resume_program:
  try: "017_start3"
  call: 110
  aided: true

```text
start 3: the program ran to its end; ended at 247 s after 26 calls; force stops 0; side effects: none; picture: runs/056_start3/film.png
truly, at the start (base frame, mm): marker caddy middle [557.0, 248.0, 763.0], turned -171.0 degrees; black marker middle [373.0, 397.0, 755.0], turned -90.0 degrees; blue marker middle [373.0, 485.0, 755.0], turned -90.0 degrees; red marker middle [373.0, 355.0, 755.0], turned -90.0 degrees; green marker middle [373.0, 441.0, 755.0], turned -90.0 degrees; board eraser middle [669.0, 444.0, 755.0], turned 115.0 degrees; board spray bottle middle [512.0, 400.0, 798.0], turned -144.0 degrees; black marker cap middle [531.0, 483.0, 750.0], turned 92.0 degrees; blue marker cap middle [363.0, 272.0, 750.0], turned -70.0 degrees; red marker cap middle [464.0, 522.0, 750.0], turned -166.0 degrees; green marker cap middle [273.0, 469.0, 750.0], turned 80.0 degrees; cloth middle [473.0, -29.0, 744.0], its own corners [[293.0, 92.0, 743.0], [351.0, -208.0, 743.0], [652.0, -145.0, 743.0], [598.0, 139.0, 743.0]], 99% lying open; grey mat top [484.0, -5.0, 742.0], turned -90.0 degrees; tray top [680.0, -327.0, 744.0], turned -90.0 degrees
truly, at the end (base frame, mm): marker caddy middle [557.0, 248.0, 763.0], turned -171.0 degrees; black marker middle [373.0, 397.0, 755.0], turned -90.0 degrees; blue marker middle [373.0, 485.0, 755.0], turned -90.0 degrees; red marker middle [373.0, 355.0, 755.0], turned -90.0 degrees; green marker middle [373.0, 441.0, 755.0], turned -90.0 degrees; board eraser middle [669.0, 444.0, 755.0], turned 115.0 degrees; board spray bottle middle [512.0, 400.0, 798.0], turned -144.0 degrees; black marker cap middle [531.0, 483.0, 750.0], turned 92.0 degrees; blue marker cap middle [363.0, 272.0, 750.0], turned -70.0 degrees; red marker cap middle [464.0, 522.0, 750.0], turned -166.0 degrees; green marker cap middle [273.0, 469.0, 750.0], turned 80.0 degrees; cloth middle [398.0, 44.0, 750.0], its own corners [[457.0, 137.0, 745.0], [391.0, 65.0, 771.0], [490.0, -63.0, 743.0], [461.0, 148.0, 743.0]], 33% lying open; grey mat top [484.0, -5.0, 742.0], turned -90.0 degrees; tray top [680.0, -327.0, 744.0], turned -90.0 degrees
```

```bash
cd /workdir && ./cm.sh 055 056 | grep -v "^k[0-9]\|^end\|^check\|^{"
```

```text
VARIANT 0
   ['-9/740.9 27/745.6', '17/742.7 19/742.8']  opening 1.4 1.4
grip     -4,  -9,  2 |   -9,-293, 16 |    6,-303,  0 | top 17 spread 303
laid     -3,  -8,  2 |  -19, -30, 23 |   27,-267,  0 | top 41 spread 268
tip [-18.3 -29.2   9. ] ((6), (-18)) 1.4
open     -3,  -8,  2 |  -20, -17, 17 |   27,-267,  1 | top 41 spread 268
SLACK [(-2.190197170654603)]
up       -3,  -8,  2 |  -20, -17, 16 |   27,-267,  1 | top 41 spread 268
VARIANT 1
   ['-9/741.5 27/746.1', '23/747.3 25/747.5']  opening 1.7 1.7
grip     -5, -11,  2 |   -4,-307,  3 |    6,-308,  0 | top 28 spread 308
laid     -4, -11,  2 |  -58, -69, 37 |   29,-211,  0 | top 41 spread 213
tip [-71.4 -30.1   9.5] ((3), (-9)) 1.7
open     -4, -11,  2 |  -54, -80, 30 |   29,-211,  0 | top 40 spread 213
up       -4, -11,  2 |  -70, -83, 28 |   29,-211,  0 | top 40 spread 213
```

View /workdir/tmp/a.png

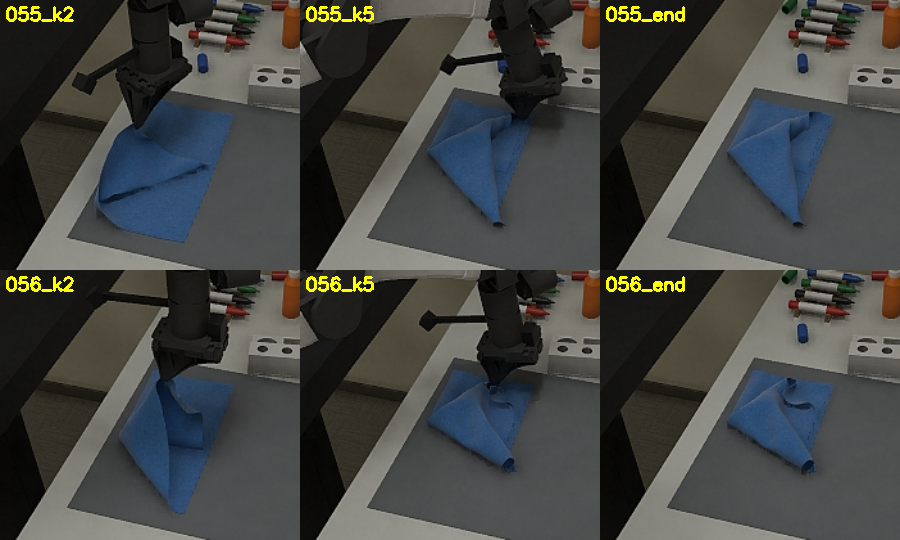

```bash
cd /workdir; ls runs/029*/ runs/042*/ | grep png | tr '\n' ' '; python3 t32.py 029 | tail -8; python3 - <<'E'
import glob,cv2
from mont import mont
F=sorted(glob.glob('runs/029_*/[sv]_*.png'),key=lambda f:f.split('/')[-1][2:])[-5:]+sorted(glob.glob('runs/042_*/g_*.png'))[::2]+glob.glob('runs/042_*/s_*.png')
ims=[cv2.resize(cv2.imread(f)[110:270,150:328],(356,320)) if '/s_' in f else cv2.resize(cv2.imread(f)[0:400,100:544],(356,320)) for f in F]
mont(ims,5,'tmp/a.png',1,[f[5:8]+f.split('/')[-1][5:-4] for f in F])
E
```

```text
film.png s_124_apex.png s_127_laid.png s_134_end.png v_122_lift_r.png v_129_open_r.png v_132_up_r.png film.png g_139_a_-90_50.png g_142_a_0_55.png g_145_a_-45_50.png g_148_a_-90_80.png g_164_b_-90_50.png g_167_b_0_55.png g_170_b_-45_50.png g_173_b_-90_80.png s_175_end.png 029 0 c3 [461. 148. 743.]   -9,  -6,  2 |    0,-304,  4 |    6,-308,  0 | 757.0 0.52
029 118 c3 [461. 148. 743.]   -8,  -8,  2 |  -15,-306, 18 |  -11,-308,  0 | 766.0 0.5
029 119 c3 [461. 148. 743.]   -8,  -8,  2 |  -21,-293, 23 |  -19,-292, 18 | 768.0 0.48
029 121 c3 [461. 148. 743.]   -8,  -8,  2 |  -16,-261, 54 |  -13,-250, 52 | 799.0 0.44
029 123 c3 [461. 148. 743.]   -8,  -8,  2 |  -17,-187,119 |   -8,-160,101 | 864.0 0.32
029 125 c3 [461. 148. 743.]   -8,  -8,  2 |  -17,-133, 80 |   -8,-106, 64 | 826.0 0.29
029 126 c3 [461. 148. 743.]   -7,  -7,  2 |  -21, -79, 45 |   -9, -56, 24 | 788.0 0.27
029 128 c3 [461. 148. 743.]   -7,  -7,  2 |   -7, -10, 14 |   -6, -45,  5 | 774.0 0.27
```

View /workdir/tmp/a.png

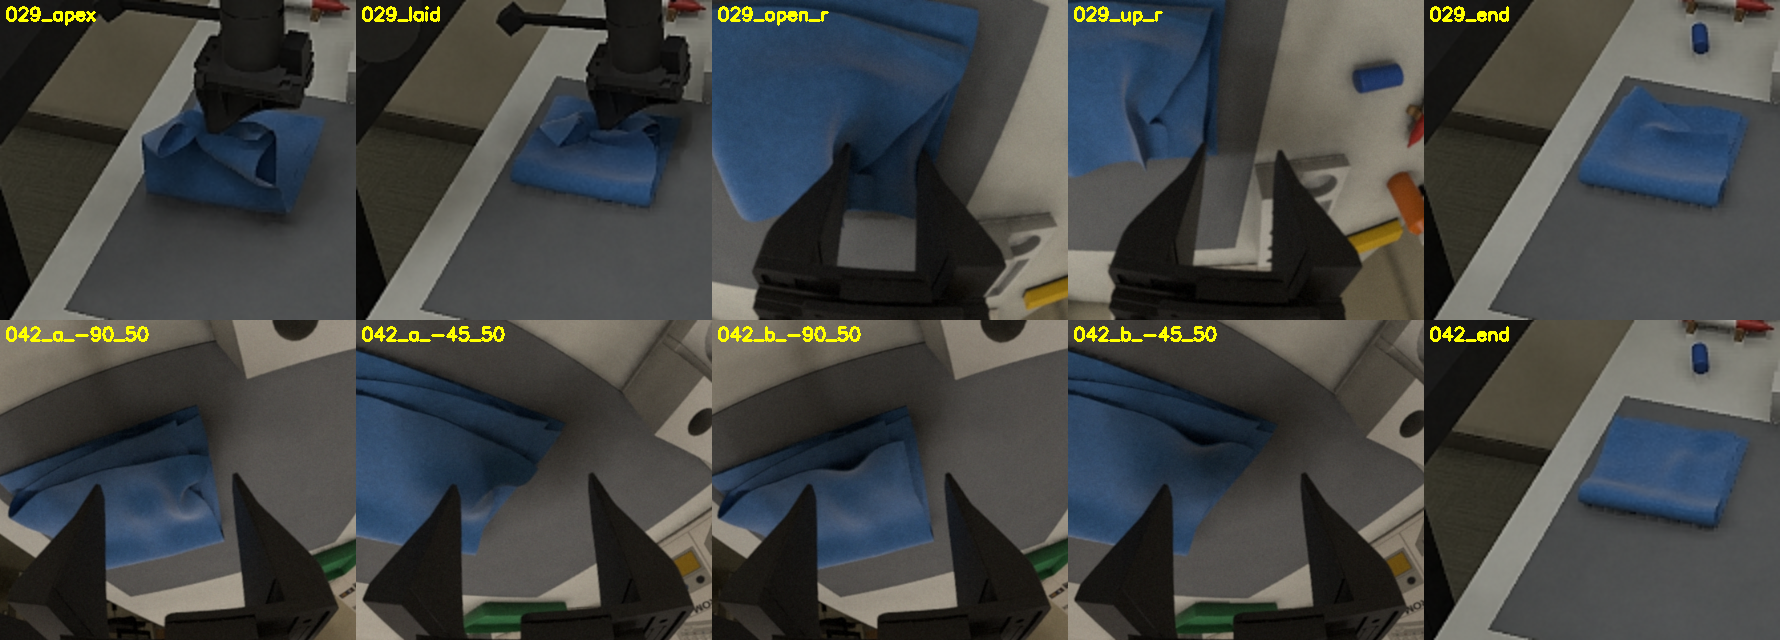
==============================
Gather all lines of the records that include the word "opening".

   ['-9/740.9 27/745.6', '17/742.7 19/742.8']  opening 1.4 1.4
   ['-9/741.5 27/746.1', '23/747.3 25/747.5']  opening 1.7 1.7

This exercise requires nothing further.